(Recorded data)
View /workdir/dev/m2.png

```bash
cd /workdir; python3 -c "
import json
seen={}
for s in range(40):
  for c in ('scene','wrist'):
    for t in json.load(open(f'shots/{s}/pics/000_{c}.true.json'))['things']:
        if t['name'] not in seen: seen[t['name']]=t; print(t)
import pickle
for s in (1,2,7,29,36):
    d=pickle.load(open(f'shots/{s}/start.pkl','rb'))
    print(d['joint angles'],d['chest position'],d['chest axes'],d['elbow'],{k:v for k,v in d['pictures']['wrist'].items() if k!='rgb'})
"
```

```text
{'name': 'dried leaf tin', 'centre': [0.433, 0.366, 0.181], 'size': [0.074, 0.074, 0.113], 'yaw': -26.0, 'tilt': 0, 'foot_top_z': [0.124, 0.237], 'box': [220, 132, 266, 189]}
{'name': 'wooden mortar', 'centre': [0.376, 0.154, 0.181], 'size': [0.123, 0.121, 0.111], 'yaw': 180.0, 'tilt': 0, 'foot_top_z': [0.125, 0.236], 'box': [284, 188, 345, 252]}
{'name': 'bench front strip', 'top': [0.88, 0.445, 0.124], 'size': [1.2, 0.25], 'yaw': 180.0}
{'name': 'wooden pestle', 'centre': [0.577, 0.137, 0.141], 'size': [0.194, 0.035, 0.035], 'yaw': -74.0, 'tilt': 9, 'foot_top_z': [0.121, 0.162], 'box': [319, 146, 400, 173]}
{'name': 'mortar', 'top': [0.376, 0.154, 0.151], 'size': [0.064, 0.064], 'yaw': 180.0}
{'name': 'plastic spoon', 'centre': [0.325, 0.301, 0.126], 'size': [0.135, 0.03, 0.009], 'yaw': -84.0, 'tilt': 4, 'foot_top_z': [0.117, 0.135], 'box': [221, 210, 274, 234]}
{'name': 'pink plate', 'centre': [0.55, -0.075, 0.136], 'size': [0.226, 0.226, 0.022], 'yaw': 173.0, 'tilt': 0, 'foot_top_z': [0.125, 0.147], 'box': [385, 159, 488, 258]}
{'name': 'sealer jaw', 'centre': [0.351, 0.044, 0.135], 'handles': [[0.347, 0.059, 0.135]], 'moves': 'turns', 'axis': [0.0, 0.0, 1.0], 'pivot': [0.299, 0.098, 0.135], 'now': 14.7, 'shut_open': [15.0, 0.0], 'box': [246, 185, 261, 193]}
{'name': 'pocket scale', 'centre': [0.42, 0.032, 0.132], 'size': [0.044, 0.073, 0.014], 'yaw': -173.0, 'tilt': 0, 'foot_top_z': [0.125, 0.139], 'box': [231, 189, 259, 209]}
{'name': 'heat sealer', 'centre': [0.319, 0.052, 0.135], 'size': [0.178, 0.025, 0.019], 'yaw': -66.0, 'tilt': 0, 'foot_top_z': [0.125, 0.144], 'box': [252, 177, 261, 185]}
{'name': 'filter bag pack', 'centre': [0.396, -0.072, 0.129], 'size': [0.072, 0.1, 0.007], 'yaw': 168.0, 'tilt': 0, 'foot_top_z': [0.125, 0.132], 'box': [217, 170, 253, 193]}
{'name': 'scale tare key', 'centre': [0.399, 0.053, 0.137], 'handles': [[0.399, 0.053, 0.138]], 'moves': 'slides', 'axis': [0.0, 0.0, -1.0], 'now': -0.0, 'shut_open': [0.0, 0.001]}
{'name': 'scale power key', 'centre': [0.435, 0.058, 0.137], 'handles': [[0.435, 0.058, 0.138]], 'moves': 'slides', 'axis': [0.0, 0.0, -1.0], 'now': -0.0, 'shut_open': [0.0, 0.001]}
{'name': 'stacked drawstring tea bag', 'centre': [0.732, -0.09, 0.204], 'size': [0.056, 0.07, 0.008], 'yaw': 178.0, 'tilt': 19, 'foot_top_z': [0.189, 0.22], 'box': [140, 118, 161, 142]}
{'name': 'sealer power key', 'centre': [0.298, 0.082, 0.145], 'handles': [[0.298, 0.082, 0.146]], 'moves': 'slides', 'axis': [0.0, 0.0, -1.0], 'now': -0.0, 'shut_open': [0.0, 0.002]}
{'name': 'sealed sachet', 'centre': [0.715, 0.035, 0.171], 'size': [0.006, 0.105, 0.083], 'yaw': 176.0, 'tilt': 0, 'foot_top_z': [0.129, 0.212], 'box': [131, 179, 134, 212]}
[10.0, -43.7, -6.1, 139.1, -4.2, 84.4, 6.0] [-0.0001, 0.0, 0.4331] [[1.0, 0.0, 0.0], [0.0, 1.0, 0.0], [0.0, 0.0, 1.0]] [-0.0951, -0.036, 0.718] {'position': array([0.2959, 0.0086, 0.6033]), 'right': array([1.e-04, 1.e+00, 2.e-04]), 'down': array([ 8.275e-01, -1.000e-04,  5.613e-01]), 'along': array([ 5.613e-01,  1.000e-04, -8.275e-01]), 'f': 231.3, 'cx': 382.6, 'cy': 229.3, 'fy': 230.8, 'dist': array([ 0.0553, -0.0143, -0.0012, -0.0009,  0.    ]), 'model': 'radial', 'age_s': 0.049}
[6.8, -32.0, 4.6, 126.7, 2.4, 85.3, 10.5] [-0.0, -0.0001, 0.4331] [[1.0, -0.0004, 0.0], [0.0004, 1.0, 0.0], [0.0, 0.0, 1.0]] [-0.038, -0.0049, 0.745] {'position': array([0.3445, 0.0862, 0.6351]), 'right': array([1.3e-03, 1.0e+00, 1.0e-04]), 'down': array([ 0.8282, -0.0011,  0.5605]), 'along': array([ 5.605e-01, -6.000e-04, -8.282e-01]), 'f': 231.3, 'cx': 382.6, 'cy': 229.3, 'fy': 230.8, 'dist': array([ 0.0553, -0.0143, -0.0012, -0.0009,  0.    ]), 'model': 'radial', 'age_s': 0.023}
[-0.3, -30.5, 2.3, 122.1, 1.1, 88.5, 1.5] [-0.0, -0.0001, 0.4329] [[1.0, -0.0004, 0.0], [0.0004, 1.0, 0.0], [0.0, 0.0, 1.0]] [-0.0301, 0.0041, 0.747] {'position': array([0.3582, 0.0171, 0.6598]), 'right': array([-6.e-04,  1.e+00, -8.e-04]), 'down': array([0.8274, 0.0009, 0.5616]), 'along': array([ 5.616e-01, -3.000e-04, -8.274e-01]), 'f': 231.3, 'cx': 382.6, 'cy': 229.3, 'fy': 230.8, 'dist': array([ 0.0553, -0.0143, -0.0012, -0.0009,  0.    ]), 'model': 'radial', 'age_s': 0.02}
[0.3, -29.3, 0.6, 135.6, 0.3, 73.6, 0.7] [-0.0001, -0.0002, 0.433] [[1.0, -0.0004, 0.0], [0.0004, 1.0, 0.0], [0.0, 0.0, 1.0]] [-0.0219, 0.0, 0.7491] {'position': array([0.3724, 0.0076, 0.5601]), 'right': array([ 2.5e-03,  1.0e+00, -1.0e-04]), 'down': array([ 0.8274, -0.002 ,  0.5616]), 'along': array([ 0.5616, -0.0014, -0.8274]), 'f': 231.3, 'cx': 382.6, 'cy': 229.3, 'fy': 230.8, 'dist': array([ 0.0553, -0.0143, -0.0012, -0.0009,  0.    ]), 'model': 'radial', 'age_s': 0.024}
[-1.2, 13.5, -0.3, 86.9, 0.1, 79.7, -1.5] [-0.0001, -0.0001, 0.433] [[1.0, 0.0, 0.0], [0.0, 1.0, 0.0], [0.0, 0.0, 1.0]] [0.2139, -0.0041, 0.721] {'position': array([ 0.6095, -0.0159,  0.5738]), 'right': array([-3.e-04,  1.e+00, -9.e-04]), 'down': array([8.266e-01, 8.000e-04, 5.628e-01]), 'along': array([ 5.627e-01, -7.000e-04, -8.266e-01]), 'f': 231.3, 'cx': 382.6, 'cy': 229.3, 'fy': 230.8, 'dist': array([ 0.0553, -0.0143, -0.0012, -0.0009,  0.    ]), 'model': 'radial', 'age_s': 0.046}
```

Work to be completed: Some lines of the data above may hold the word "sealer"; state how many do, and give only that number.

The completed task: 3